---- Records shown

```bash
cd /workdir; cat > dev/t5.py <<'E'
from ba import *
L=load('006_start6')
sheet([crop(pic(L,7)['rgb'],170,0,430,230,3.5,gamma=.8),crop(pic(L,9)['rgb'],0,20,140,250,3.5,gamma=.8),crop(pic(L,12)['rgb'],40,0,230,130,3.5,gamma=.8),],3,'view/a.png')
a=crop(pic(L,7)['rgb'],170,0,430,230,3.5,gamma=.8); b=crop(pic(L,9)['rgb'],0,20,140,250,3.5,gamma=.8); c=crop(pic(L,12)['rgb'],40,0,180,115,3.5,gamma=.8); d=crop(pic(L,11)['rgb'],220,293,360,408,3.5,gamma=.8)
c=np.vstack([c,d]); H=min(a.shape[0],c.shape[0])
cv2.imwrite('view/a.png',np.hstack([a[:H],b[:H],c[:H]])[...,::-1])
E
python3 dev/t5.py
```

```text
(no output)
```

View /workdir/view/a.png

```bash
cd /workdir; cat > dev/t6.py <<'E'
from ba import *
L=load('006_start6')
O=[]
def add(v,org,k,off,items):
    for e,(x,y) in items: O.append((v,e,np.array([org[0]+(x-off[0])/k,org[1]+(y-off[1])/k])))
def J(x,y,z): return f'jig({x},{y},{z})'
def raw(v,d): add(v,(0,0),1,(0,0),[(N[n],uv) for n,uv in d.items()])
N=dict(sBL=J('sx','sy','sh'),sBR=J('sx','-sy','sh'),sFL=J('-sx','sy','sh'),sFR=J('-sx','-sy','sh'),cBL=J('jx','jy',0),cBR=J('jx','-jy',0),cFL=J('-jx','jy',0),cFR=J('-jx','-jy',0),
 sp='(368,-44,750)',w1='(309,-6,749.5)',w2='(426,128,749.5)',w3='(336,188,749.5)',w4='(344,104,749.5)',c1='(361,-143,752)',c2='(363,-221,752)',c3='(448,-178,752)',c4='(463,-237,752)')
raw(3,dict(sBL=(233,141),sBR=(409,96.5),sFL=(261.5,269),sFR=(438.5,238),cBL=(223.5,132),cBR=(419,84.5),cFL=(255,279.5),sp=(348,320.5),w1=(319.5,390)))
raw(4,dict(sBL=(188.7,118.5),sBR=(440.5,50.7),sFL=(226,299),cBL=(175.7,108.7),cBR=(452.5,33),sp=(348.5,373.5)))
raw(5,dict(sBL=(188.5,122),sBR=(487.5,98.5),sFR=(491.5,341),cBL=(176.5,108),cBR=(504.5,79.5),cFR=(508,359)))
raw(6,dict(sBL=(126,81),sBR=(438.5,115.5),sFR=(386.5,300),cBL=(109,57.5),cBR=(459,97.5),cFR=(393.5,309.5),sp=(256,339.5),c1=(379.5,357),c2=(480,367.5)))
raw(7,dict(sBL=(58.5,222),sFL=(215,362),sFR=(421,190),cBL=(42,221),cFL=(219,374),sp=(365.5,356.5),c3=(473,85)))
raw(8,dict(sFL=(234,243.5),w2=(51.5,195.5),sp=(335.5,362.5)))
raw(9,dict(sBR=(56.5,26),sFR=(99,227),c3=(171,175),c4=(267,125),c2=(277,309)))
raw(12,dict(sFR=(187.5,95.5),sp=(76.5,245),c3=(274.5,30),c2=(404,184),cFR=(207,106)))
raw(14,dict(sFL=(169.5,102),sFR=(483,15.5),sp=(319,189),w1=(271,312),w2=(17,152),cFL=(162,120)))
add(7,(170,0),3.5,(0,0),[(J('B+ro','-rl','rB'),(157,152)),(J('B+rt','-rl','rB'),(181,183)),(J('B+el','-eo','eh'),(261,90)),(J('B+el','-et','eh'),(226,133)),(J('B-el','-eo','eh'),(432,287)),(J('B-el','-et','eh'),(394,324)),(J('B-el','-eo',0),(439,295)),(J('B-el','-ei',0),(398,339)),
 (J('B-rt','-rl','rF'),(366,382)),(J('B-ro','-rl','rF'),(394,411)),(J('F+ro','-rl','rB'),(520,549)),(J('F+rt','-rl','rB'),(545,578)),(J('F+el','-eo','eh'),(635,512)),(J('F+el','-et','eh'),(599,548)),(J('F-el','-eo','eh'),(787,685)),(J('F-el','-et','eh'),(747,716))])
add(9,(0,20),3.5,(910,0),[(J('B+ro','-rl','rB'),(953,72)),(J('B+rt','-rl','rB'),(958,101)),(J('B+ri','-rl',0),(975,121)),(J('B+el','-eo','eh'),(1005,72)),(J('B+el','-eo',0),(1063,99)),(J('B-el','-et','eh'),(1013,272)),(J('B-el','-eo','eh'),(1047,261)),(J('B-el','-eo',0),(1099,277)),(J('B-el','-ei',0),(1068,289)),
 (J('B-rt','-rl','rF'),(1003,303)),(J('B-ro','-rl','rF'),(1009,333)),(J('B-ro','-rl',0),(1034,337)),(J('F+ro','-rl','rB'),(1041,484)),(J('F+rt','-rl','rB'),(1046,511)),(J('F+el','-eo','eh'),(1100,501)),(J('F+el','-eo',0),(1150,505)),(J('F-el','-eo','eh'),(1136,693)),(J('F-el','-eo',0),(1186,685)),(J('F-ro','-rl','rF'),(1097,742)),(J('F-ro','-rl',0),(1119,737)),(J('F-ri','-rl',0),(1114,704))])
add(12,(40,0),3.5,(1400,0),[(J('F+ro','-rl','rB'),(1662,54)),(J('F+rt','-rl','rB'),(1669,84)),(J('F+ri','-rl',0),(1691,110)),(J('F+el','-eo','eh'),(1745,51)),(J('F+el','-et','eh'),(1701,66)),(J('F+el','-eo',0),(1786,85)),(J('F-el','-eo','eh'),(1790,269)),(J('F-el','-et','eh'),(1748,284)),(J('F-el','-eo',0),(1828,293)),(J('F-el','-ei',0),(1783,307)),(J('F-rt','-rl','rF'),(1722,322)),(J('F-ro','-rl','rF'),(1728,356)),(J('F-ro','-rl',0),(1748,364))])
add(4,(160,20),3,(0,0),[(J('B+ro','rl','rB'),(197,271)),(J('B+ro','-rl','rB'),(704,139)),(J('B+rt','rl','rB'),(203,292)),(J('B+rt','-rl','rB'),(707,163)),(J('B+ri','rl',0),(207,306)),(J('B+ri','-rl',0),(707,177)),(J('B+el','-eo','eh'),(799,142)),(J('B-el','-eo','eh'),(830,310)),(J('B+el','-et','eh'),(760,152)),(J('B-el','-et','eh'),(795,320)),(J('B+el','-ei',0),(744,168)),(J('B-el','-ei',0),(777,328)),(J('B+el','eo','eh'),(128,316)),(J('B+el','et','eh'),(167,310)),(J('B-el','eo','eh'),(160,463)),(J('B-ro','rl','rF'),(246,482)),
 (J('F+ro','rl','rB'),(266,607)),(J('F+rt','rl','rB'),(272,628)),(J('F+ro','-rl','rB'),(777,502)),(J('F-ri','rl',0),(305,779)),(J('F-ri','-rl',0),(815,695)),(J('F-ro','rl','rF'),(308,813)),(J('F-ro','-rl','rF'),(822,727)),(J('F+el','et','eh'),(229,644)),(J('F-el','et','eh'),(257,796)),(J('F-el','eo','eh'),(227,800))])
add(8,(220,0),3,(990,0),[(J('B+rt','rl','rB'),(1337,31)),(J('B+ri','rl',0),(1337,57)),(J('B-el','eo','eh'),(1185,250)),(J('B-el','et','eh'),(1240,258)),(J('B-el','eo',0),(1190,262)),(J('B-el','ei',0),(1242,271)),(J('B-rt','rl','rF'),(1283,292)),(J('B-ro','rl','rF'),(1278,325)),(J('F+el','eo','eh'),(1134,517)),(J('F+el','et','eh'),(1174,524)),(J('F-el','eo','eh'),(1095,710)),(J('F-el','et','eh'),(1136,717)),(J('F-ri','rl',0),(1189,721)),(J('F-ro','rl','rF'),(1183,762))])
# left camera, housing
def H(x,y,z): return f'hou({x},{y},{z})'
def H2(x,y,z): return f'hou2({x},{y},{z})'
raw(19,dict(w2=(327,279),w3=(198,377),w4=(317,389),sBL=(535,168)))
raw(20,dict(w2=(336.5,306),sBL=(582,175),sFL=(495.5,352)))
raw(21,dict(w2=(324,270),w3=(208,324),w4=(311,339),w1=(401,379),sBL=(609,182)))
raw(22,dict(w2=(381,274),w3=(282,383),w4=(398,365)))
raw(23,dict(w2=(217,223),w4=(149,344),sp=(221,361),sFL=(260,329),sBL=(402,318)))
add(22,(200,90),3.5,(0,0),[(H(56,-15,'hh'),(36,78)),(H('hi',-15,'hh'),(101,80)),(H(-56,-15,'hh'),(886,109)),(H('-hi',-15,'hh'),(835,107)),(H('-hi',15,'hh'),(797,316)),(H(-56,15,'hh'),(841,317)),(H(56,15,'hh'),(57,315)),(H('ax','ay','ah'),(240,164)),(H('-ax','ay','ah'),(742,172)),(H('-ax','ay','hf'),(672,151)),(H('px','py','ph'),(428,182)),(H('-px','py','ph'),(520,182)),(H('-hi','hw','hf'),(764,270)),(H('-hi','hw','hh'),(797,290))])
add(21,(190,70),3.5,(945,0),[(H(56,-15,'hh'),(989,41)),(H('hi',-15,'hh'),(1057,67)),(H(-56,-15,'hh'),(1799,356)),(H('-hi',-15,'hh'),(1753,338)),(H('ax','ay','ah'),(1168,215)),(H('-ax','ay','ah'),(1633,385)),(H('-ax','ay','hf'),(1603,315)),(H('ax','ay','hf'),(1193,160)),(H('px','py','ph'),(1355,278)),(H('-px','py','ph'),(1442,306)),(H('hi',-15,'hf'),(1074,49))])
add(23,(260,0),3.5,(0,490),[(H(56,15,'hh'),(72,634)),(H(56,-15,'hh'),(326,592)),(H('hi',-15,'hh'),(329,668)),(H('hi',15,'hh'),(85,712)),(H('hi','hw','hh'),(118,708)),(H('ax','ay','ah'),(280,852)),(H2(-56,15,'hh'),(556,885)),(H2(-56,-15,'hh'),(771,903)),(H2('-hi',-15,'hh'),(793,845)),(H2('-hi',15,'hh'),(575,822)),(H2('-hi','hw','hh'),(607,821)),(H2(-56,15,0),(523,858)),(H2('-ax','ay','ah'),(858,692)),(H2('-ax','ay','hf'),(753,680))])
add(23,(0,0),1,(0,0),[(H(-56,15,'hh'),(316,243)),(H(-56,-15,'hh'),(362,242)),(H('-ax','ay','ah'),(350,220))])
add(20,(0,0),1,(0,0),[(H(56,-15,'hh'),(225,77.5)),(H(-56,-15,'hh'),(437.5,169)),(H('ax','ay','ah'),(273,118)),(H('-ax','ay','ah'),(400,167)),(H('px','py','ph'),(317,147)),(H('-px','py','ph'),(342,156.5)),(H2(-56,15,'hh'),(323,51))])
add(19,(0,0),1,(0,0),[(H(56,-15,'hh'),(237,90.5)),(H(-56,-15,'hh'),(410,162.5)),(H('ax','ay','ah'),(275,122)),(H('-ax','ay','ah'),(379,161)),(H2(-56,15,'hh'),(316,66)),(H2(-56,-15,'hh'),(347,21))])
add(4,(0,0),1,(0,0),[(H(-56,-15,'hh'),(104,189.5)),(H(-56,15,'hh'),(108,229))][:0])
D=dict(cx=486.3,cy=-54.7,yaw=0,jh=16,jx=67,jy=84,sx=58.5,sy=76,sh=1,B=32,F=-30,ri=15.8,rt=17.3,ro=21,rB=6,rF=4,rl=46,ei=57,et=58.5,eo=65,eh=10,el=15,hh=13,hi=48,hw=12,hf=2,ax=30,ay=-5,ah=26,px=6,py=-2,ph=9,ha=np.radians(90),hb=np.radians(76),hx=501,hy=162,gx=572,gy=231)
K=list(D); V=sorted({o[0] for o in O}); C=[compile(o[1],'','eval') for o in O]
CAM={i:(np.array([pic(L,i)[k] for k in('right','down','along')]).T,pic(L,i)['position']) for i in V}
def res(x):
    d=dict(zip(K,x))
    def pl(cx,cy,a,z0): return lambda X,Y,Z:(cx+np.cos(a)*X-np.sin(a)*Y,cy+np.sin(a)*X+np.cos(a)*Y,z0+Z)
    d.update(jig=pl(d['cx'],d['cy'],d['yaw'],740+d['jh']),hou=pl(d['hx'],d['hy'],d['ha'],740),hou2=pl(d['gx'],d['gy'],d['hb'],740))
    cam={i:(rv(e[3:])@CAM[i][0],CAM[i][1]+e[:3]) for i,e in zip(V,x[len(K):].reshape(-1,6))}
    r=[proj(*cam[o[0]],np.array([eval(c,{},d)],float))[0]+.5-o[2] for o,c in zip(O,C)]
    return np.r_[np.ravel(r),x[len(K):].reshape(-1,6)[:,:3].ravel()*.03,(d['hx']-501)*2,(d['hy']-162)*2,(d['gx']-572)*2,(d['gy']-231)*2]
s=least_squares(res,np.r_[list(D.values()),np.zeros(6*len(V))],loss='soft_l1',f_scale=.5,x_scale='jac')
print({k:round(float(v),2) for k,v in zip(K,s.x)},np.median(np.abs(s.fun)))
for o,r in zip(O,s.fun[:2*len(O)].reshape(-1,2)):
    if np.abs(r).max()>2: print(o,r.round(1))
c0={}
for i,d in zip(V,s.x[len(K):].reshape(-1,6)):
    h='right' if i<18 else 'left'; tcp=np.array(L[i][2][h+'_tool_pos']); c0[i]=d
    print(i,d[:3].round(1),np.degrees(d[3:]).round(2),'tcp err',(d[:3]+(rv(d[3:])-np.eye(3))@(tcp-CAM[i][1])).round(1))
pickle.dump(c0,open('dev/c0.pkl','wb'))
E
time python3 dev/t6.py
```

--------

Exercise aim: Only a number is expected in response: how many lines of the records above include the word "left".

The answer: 2